Baru-baru ini saya sempat survei ke sekolah Tutor Time di bilangan Pondok Indah. Sejujurnya saya kagum dengan filosofi yang mereka angkat, yaitu “Membuat suatu lingkungan, dimana anak-anak itu bisa menjadi dirinya sendiri. Anak belajar memahami diri sendiri dan mencintai diri sendiri. Kalau mereka mampu mencintai diri sendiri, mereka mampu mencintai orang lain. Karena itu, salah satu ciri khas kurikulum kami, yang terpenting adalah proses bukan hasil,” papar Cindee Spies, PGDE, M.Ed selaku Chief Operating Officer Tutor Time Indonesia kepada Mommies Daily.
Selain itu, apa saja yang membuat saya jatuh hati dengan sekolah ini?
1. Punya program untuk edukasi orangtua baru
Meski tidak masuk ke kurikulum utama, menurut saya program ini penting banget untuk orangtua baru. Pada praktiknya orangtua akan belajar bagaimana berintereksi dengan anak. Di Tutor Time, punya program Minime (6-18 bulan). “Program ini memberikan media untuk orangtua family bonding. Dalam program ini, Tutor Time mengundang orangtua ke dalam kelas, selama 1 jam 15 menit. Dengan harapan, orangtua bisa mengulang teori dan pengalaman yang sudah diterima di kelas, di rumah masing-masing,” jelas Cindee pada saya waktu main ke Tutor Time, Pondok Indah.
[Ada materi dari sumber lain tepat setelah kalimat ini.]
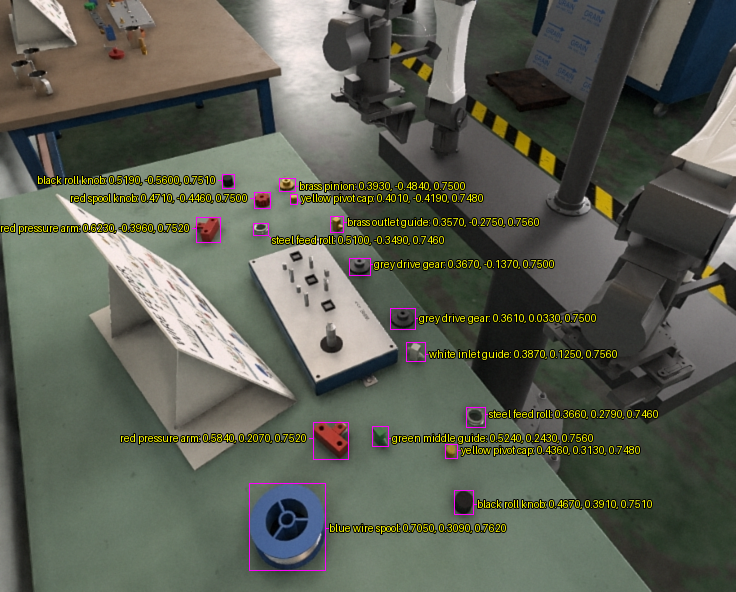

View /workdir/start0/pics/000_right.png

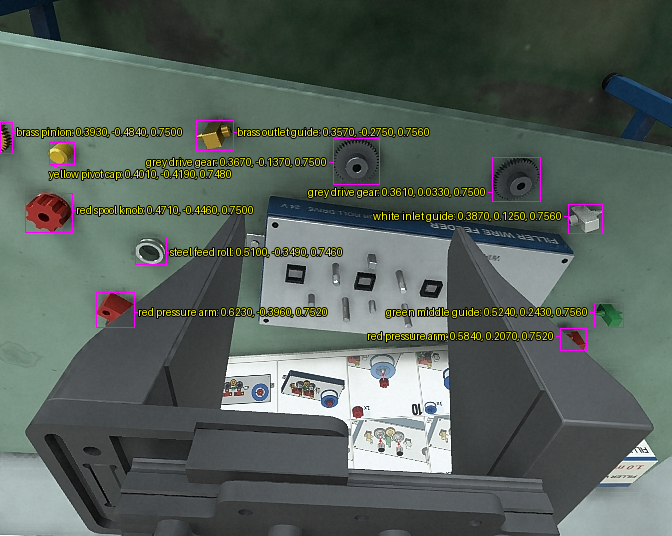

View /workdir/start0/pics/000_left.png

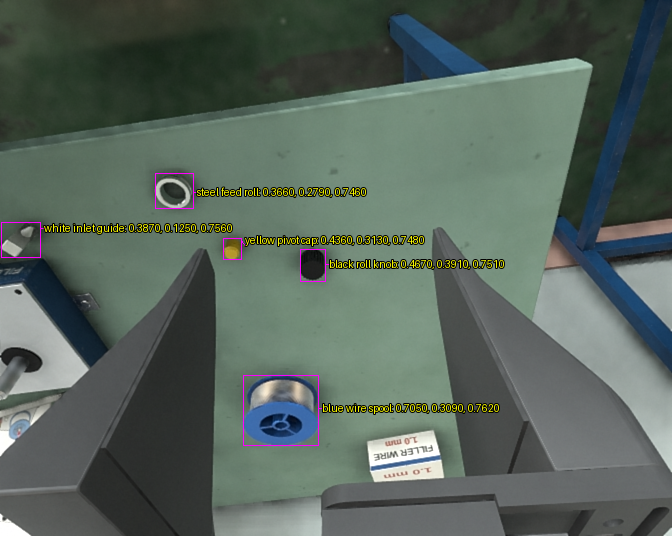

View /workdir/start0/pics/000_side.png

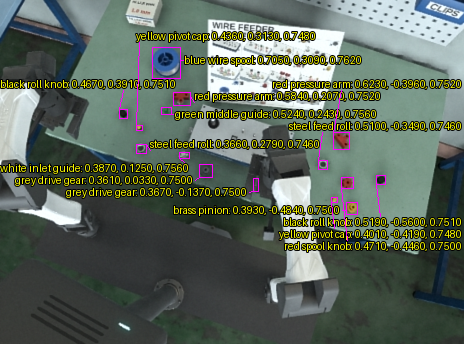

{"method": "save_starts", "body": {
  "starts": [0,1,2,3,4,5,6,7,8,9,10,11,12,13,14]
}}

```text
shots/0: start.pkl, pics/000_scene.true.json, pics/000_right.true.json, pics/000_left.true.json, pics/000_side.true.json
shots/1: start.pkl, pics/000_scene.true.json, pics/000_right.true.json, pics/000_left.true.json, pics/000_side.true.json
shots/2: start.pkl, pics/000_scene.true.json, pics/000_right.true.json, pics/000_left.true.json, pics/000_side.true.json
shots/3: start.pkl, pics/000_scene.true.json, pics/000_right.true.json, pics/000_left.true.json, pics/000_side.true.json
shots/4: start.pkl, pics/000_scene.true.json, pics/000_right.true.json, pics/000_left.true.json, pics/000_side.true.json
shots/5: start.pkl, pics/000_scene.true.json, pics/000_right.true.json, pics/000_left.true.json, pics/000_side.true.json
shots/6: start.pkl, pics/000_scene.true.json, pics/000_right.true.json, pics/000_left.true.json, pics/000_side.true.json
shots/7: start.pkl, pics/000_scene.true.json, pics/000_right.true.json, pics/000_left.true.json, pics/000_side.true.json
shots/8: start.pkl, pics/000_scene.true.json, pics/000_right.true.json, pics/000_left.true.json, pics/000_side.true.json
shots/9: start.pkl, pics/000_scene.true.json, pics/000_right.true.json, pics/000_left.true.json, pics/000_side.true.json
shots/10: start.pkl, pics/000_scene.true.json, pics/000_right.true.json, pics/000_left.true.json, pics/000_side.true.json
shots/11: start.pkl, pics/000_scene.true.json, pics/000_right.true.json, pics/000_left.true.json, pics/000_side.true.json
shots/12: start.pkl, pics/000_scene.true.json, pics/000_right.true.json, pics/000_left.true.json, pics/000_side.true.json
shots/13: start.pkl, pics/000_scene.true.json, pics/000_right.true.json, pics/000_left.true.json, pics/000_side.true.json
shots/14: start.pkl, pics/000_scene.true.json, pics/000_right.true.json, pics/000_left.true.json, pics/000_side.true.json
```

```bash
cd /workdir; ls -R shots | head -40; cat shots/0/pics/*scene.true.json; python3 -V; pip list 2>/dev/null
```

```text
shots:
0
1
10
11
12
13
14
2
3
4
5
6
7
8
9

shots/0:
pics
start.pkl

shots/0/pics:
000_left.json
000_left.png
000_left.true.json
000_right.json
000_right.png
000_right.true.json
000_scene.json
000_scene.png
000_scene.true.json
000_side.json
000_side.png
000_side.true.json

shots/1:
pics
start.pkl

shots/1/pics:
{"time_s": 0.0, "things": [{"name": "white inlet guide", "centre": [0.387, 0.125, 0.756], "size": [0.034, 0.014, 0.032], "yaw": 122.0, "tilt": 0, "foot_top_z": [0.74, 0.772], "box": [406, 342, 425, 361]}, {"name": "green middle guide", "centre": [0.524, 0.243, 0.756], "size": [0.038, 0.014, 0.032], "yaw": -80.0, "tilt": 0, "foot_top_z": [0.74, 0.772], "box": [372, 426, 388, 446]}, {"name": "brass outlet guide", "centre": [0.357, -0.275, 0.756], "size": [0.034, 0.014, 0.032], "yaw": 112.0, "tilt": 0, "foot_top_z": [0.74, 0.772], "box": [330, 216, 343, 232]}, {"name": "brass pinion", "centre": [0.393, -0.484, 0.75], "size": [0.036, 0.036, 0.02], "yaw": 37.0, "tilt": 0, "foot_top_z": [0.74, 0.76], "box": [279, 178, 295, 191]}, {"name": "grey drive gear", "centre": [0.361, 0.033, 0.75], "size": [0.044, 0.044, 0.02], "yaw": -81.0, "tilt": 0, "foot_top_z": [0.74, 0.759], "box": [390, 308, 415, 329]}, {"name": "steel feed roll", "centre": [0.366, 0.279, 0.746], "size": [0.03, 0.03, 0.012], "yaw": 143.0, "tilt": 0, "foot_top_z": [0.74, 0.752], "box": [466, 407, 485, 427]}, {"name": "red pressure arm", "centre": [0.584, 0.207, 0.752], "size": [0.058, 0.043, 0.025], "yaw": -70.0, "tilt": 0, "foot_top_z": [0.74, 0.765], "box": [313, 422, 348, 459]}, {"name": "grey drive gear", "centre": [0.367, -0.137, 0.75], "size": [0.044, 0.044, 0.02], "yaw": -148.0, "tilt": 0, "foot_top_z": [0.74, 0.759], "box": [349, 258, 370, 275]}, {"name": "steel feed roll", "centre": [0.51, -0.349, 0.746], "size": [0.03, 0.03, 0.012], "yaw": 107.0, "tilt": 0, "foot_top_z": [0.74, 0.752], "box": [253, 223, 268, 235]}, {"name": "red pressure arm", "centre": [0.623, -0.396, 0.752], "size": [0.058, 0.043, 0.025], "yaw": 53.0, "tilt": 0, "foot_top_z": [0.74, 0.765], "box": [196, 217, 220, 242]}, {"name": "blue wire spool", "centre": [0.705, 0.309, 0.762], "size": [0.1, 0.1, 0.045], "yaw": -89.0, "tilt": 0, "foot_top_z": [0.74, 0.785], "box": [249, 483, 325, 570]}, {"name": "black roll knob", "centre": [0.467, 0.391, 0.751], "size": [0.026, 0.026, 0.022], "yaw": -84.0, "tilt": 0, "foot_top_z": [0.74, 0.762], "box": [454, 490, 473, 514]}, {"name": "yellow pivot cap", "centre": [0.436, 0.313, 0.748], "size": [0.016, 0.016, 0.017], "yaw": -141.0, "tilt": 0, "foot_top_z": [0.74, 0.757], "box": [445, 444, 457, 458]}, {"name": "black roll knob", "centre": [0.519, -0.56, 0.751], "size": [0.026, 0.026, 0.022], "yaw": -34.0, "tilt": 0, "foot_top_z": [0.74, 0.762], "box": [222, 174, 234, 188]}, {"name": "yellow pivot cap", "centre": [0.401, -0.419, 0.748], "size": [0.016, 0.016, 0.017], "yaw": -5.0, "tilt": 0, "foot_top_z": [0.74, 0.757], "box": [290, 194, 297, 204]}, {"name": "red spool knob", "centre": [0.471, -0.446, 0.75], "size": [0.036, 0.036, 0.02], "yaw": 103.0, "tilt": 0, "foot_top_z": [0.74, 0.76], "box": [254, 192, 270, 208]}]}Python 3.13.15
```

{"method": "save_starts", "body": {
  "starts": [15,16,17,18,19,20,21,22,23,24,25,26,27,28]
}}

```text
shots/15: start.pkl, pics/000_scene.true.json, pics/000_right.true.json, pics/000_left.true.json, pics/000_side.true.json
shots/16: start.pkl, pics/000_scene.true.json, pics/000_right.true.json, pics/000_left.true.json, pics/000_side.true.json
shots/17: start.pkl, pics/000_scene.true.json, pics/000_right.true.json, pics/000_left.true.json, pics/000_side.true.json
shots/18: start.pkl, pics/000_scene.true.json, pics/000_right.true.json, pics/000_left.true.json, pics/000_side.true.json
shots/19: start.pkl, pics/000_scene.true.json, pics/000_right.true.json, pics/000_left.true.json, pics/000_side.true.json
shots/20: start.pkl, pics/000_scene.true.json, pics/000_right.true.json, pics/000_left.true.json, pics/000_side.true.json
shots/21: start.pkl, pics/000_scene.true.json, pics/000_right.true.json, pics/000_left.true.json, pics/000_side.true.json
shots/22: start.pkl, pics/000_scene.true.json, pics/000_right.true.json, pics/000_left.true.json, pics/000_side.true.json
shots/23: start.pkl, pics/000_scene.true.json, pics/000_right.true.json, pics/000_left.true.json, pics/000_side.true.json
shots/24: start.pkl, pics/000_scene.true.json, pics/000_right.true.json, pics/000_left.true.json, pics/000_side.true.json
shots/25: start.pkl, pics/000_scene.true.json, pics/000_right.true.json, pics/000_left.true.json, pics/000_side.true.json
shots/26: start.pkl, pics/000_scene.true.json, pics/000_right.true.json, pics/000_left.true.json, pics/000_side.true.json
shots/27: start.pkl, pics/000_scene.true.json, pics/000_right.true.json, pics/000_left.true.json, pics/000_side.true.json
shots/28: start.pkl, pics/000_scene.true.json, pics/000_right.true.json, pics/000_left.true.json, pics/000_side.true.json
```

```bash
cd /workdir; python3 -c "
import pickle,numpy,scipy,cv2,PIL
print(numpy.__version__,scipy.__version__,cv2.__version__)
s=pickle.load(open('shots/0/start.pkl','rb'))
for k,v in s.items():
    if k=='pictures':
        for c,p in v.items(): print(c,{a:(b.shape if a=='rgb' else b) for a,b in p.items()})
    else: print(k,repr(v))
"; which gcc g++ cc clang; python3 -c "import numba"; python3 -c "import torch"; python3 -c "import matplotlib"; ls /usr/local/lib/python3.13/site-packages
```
Nah, jadi siapa bilang menjadi orangtua tidak ada sekolahnya?
Tak hanya untuk bayi, Tutor Time juga punya program untuk Toddlers (1-2 tahun), Twos (2-3 tahun), Preschool (3-4 tahun), Pre-K (4-5), dan Kindergarten (5-6 tahun). Lokasinya di Jakarta : Pondok Indah, Kemang, Pluit, Kelapa Gading Kirana, Kelapa Gading Bukit, Intercon Kebon Jeruk, Gading Serpong dan dua cabang di luar kota: Bandung, dan Surabaya.
2. Punya kurikulum yang jelas dan terukur
Kenapa harus jelas dan terukur, supaya perkembangan anak bisa dimonitor. Walau menggunakan kegiatan dasarnya bermain, jika punya kurikulum yang jelas, guru dan orangtua murid bisa dengan mudah mengidentifikasi dimana kelebihan anak, dan di poin mana anak bisa improved.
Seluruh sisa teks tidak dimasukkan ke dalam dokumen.